The last male northern white rhino has died – here’s why it matters to you

22 March 2018

Animal Voices

The species now faces imminent extinction, but unless the world wakes up, other species will follow and we don’t yet know the full consequences of their loss.

By Animals Asia Animal Welfare Director Dave Neale

It was from a conservation centre in Kenya that the death of a single animal sent reverberations round the world.

Sudan was a 45-year-old northern white rhino – the final male of his subspecies in existence on the earth. With him dies millions of years of unique evolutionary biology which will never be repeated.

Rhino's are in fact a keystone species within the environment. One on which the environment and many thousands of other species depend for their own survival.

The Rhino helps to maintain the grasslands by eating certain types of grass which opens up the environment for other species to grow which are preferred by other species. Gazelles and antelopes directly benefit from this activity.

Without the rhino these other grasses would be outcompeted and so other grazers would have less food and of course they add valuable nutrients back into the environment via their dung which are likely to sustain many species of insects as well as benefiting the environment through their breakdown.

There is so much we don’t know about the delicate balance of the earth’s ecosystems and a great many of the consequences of the rhino’s disappearance cannot be predicted. But we do know that the extinction of this rhino species has changed the environment forever.

This extinction event wasn’t a matter of climate change or a natural disaster, it was a man-made tragedy – they were hunted to extinction.

With demand for rhino horn surging in China and Vietnam as an ingredient in traditional medicine, poachers and dealers were incentivised to kill.

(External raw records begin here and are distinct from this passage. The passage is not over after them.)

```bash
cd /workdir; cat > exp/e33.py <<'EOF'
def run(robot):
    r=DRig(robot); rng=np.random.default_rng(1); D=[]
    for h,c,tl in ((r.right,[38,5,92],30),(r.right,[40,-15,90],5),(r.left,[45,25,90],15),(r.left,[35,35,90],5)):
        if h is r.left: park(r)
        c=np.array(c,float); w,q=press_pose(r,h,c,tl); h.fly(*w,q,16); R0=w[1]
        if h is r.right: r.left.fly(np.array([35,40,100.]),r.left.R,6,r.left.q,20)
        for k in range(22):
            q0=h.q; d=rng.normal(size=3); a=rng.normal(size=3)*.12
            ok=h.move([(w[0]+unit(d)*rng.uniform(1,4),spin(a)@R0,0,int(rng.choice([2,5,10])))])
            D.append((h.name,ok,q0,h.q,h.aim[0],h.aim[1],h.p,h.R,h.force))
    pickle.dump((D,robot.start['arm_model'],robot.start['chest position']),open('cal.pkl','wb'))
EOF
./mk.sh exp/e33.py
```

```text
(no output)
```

This was murder for money, not for entertainment. And if there was no demand for the product, there would be no money in such senseless killing.

I believe this is not a problem just for Kenya where the rhinos died, or for Vietnam and China where the products eventually ended up. This is a problem for the whole world.

The white rhino didn’t “belong” to Kenya, just as much as the moon bear doesn’t belong to any single country in Asia. They are species which evolved uniquely over millions of years and human activity has artificially ended that process. The entire world is poorer for the loss.

Welfare and conservation are linked

Animals Asia is a welfare charity, not a conservation charity, but our work naturally ties in with conservation.

For example, research shows that moon bears are increasingly endangered all across their range due to bear bile farming. Unless the industry is stopped, moon bears will become extinct in the wild.

In fact, in countries such as Vietnam moon bear populations are so depleted that they may well be unviable already.

Bear languished in cage at Cau Trang bear farm

It cannot be denied any longer that the bile farming industry – far from preserving wild populations from poachers – has absolutely decimated them.

And if the species does become extinct in the wild, then just like the demise of the northern white rhino, it will be a tragedy for the whole world.

Raising awareness is vital. As long as demand for certain wild animal parts exist, then that species will be in danger – no matter what the law says.

Wilfred in cage, China 2008

This is why Animals Asia is constantly raising awareness of bear bile farming in Vietnam and China – teaching young people about the cruelty of the industry and working with traditional medicine practitioners to provide herbal alternatives for the elderly.

The time to save the northern white rhino wasn’t in the days before Sudan’s death. It was many years, perhaps decades before when the scale of poaching first became apparent.

We can’t wait to save the moon bear. The world has to start caring now. Today. We have to fund work to rescue bears from farms, raise awareness among consumers and lobby governments to follow Vietnam’s lead and announce plans to completely end the industry.